Vue du cahier de chants de la Cevaa

Chant d'ouverture du Conseil exécutif : "Yesu azali awa"

 

Communauté de 35 Eglises protestantes présentes aussi bien en Europe qu'en Afrique, en Amérique latine, dans la zone Pacifique ou dans l'Océan indien, la Cevaa veut naturellement promouvoir le « vivre ensemble ». En permettant, tout d'abord, à des communautés éloignées géographiquement et culturellement « d'être Eglises ensemble » ; mais aussi en replaçant dans leur contexte les différences induites par les modes de vie, les sociétés, pour leur éviter de devenir sources d'incompréhension. Le projet de la Cevaa, intrinsèquement multiculturel, s'oppose donc par nature aux généralisations faciles et sources de tensions – qu'elles soient intraconfessionnelles ou interconfessionnelles.

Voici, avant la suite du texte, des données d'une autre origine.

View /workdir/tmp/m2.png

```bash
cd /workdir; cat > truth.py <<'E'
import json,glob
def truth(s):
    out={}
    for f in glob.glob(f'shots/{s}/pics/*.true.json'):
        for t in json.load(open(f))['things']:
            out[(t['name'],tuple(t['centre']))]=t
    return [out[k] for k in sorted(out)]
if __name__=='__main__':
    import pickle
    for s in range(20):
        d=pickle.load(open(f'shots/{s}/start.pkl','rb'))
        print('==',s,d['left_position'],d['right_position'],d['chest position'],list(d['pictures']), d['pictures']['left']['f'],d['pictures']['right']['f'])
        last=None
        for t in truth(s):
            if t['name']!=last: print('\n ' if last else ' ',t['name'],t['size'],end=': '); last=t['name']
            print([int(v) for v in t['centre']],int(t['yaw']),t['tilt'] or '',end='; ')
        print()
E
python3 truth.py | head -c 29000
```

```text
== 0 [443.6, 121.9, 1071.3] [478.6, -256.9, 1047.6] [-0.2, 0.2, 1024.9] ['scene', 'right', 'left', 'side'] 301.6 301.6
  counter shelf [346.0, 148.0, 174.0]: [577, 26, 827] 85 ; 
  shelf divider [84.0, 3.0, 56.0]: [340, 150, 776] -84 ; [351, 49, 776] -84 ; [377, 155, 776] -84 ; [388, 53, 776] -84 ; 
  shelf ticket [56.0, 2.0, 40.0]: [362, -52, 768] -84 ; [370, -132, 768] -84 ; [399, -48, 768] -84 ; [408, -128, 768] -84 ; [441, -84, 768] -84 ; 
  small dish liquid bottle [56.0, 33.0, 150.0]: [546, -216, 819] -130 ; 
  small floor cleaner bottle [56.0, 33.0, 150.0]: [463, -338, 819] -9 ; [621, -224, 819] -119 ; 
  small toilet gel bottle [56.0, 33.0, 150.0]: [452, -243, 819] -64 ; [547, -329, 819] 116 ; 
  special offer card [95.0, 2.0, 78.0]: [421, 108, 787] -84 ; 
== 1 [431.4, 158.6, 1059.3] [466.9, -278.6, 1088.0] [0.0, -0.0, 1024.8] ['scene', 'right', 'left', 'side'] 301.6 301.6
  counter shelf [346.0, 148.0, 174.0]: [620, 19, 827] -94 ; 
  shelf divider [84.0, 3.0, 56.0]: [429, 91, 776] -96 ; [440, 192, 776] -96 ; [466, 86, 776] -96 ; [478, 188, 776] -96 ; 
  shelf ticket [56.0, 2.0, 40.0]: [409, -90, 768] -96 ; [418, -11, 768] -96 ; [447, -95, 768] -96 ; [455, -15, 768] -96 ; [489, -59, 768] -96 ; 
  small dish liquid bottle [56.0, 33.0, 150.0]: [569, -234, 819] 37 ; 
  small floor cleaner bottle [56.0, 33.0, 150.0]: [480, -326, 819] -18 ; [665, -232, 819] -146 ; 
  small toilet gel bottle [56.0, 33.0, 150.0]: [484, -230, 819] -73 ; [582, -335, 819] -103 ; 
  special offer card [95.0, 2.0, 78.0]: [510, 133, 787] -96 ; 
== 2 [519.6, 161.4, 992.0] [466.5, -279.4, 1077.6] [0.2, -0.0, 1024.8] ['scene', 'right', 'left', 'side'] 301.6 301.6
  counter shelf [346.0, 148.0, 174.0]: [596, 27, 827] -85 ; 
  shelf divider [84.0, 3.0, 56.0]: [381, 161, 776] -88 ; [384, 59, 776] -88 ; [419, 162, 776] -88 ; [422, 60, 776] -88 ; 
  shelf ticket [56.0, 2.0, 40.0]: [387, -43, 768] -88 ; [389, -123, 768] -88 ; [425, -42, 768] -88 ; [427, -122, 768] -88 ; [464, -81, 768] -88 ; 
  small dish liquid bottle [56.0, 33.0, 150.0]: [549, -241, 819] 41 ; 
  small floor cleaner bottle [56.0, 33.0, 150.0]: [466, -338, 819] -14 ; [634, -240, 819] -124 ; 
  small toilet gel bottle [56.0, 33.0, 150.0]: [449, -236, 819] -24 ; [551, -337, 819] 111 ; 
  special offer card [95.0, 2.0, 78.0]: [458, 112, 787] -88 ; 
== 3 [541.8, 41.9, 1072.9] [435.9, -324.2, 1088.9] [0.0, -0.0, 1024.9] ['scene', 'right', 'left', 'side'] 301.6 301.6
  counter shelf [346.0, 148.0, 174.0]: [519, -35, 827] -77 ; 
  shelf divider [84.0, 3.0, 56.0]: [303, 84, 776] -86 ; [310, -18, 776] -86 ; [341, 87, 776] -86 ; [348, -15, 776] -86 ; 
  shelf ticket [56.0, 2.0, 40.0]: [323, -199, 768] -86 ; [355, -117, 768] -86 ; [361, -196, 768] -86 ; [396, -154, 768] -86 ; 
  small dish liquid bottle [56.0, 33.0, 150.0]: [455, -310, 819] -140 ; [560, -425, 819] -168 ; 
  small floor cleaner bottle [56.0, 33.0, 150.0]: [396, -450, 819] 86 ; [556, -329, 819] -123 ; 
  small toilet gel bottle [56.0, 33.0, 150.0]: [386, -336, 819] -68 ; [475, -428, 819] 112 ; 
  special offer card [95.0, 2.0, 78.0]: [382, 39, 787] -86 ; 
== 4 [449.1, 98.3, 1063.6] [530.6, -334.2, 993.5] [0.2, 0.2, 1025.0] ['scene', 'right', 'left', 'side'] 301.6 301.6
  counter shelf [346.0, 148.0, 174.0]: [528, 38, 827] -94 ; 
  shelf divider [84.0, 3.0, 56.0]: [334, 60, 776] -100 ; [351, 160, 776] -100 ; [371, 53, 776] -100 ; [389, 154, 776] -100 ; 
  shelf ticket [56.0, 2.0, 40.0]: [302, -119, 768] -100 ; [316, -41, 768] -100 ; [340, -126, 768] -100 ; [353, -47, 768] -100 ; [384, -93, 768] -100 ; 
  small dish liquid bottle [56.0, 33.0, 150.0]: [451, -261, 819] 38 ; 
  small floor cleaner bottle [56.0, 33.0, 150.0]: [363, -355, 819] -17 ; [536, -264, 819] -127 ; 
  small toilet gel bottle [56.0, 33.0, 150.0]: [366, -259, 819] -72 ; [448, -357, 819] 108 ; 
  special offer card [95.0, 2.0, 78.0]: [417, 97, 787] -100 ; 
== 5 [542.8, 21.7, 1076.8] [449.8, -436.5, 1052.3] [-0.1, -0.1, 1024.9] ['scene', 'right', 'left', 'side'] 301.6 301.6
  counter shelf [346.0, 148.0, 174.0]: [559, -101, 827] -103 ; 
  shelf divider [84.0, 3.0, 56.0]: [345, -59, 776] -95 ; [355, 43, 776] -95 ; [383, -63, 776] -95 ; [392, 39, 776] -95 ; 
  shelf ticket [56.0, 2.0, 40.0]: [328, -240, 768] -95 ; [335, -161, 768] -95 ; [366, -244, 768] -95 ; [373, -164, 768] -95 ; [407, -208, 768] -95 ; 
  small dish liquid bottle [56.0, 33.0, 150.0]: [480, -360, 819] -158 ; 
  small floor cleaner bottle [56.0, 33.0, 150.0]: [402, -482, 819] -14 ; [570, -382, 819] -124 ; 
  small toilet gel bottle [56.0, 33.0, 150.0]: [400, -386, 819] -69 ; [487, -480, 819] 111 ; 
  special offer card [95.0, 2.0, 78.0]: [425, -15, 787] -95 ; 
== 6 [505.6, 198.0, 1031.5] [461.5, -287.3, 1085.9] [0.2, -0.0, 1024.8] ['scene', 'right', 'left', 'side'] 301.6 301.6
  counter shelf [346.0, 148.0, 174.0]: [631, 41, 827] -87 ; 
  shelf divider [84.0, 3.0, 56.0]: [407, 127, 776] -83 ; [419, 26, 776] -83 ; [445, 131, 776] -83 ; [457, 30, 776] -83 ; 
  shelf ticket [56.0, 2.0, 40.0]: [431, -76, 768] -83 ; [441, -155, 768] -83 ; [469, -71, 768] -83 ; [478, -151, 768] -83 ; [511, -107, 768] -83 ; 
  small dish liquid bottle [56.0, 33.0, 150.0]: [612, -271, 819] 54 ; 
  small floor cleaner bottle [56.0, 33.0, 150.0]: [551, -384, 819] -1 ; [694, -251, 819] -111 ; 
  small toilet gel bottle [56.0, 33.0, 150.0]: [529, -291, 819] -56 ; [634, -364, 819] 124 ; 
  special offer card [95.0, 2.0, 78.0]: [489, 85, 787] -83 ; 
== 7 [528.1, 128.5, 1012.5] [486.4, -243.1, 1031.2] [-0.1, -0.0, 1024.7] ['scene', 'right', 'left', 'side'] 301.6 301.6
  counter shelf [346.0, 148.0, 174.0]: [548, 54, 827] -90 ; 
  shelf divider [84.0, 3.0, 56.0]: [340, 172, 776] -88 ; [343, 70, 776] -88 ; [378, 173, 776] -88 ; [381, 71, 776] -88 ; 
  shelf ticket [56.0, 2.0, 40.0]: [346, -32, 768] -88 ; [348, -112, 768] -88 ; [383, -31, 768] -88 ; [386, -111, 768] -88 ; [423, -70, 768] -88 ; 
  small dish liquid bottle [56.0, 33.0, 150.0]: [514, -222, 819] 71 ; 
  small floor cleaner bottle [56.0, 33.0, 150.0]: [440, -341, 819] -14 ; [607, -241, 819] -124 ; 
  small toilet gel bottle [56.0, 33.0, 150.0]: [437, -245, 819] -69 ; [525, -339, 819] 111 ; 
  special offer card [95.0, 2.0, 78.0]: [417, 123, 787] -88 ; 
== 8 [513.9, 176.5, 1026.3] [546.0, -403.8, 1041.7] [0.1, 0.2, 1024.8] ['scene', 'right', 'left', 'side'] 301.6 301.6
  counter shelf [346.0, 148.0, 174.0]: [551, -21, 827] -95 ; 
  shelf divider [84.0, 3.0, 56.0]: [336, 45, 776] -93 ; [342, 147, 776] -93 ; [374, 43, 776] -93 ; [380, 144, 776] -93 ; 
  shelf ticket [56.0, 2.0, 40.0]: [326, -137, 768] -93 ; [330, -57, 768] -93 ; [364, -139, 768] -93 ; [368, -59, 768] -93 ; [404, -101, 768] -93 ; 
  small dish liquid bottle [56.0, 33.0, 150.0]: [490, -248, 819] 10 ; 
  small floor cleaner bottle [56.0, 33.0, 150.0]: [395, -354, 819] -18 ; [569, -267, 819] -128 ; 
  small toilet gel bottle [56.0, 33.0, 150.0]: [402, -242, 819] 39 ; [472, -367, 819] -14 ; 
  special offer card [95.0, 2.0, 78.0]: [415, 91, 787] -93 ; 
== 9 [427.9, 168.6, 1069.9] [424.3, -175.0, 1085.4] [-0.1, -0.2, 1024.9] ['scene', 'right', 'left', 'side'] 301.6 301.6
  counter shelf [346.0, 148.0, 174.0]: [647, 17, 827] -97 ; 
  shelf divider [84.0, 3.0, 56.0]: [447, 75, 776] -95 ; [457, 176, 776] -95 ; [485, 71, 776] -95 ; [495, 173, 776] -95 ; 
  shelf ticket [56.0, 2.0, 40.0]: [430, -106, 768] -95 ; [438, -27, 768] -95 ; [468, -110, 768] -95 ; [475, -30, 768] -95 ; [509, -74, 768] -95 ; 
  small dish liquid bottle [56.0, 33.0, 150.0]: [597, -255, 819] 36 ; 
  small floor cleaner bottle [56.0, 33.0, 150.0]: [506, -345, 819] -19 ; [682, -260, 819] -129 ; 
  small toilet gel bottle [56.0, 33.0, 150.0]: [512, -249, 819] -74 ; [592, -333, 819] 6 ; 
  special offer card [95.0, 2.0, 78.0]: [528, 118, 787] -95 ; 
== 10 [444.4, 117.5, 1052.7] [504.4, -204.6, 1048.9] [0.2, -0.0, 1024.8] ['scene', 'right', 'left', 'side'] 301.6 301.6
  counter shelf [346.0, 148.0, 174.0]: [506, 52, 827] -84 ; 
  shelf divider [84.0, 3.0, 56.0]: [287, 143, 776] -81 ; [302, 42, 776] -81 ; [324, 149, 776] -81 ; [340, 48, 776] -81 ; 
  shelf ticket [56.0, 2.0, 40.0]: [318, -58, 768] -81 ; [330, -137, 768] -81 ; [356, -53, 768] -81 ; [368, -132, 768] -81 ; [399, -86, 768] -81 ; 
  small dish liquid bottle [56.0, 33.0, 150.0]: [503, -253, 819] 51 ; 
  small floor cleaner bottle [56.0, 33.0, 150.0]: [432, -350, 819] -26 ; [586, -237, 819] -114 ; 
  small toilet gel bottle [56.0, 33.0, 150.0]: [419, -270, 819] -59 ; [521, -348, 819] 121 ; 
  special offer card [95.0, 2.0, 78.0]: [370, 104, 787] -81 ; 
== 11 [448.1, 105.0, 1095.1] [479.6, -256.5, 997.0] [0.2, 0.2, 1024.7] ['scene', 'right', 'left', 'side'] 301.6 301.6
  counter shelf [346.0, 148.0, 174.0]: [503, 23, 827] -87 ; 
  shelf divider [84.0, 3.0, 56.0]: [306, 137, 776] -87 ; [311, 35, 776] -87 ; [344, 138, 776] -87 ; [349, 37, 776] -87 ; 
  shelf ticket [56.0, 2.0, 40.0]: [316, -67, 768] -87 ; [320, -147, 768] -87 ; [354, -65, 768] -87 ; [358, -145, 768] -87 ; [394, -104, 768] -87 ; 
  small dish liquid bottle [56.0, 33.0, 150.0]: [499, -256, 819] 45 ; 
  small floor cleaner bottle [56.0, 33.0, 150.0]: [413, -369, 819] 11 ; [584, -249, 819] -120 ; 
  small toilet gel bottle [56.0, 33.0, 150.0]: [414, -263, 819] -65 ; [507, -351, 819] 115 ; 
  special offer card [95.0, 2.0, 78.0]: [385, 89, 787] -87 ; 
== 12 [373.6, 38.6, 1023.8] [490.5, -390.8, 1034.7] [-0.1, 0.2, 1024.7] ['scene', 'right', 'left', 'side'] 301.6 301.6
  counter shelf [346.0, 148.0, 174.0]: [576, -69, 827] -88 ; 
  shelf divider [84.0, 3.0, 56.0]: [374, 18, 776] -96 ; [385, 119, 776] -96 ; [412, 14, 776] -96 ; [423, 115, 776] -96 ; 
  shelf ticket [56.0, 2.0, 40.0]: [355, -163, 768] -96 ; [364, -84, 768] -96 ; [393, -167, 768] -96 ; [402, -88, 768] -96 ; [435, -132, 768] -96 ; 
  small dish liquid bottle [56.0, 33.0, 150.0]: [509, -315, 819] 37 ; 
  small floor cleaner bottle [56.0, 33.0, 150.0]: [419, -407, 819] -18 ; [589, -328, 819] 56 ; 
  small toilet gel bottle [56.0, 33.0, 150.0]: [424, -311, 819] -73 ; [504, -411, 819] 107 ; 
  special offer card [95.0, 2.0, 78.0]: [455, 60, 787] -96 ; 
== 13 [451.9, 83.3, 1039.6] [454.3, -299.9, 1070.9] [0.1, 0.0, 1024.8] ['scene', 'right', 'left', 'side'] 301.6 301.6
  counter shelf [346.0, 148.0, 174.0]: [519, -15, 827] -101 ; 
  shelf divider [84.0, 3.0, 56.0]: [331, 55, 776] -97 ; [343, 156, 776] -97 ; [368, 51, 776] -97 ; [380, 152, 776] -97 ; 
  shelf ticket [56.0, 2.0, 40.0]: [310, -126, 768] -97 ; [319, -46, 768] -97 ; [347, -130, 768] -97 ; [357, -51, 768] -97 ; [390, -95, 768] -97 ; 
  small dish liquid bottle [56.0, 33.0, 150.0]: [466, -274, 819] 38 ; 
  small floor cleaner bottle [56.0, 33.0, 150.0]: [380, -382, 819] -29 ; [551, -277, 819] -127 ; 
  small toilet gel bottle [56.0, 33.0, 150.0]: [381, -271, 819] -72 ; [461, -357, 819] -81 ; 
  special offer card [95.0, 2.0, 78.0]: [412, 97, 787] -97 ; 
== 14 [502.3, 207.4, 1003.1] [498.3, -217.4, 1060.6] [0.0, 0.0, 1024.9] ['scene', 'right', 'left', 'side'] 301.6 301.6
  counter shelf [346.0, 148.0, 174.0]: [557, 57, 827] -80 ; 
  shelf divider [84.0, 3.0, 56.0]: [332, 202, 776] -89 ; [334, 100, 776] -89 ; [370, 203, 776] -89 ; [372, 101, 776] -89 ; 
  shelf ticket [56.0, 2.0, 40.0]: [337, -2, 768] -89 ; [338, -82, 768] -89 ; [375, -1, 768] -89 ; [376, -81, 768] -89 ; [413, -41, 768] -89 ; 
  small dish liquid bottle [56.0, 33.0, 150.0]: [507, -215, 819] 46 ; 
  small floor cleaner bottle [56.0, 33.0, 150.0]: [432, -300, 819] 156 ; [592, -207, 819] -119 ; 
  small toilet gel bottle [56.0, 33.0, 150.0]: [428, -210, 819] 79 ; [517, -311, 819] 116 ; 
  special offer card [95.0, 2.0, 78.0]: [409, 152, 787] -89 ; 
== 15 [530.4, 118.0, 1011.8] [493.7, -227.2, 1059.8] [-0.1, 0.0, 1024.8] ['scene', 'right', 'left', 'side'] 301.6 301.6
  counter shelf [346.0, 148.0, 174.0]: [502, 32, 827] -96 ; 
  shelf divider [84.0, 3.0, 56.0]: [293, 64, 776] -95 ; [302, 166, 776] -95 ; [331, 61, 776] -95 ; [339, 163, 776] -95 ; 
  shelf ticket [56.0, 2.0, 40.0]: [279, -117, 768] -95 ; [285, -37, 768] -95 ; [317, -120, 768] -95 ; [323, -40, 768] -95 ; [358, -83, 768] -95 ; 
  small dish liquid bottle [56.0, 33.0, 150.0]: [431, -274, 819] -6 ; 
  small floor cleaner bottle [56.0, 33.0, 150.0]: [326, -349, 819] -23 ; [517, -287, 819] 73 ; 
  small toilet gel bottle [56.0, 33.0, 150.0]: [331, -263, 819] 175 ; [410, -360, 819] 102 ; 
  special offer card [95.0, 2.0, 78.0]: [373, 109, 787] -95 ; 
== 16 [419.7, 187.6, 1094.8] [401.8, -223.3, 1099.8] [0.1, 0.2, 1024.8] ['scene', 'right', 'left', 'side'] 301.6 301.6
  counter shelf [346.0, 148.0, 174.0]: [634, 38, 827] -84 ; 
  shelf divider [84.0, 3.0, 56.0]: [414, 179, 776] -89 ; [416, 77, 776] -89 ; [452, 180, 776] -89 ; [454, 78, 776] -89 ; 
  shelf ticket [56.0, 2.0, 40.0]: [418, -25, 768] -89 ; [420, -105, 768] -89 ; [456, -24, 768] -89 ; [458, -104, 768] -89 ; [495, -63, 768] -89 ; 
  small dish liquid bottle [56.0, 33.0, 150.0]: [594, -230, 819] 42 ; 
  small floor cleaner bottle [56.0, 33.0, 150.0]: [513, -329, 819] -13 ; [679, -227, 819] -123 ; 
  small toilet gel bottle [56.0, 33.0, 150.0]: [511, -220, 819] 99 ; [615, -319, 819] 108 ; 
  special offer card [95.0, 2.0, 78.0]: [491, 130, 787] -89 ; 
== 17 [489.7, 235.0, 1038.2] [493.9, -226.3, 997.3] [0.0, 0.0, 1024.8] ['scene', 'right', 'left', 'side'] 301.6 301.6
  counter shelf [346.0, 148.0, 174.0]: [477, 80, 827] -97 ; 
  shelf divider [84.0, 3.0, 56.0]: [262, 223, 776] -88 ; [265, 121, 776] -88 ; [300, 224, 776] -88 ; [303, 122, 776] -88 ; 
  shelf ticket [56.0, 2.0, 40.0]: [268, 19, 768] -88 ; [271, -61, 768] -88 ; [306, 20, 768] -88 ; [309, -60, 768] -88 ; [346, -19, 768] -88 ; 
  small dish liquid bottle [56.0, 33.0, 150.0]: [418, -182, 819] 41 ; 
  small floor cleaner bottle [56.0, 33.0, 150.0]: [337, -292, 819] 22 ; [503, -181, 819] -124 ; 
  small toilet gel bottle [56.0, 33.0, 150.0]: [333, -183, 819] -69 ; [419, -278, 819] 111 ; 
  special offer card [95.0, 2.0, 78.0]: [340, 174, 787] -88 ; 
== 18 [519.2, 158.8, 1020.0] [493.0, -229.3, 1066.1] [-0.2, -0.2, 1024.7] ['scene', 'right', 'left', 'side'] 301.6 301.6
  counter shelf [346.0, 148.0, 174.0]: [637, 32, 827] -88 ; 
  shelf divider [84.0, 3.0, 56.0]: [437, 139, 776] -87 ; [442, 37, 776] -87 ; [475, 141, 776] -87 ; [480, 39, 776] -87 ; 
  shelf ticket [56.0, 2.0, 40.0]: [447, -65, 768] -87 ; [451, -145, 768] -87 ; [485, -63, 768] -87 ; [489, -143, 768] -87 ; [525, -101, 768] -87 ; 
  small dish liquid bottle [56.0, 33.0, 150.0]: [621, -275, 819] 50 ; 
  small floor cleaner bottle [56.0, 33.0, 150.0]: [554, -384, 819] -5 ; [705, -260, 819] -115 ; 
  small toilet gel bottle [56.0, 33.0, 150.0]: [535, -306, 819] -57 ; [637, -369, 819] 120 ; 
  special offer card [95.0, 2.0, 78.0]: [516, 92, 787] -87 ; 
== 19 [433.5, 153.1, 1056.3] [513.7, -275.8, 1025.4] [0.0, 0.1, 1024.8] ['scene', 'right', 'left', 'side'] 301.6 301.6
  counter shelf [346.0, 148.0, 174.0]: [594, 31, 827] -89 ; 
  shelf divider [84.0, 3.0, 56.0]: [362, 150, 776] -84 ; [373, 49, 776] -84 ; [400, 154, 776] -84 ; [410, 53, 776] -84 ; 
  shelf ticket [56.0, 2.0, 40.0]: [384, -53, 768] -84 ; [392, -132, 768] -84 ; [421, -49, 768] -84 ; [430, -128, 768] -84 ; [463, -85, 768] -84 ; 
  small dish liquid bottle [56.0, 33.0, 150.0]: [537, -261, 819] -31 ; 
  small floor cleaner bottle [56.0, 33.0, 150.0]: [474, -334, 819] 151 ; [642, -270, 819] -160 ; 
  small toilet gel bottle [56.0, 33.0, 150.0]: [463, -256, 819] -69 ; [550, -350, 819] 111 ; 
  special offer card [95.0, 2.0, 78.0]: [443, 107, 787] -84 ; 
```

Pour cela, la Cevaa a des outils (l'animation théologique, l'échange de personnes...), mais aussi des moments de grands rendez-vous. Les Assemblées Générales, comme celle qui va se tenir au Sénégal, ne visent pas seulement à fixer une stratégie et des grandes orientations ; elles sont aussi l'une de ces occasions qui permettent aux représentants des 35 Eglises membres de se retrouver. Et le Conseil exécutif qui se déroule en ce moment à Saly a notamment pour tâche de préparer ce rendez-vous. Une échéance très attendue pour toutes les Eglises membres de la Cevaa – et tout particulièrement pour les Eglises sénégalaises, l'EPS (Eglise protestante du Sénégal) et l'ELS (Eglise luthérienne du Sénégal), qui se sont toutes deux beaucoup investies en mettant sur pied un comité d'organisation de l'Assemblée Générale. La première journée du Conseil exécutif, largement consacrée au déroulement et aux grandes thématiques de l'AG, a ainsi permis aux deux Eglises de présenter le travail réalisé, et de justifier le choix de Saly comme ville d'accueil : un lieu pourvu d'infrastructures suffisantes et situé à mi-chemin entre Dakar, ville où est majoritairement implantée l'EPS, et Fatick, ville de l'ELS. Et face aux inquiétudes nées de la propagation du virus Ebola en Afrique de l'Ouest, même si le Sénégal n'est pas touché par l'épidémie, un temps d'information et de présentation des mesures de prévention est également prévu lors de l'accueil des délégués.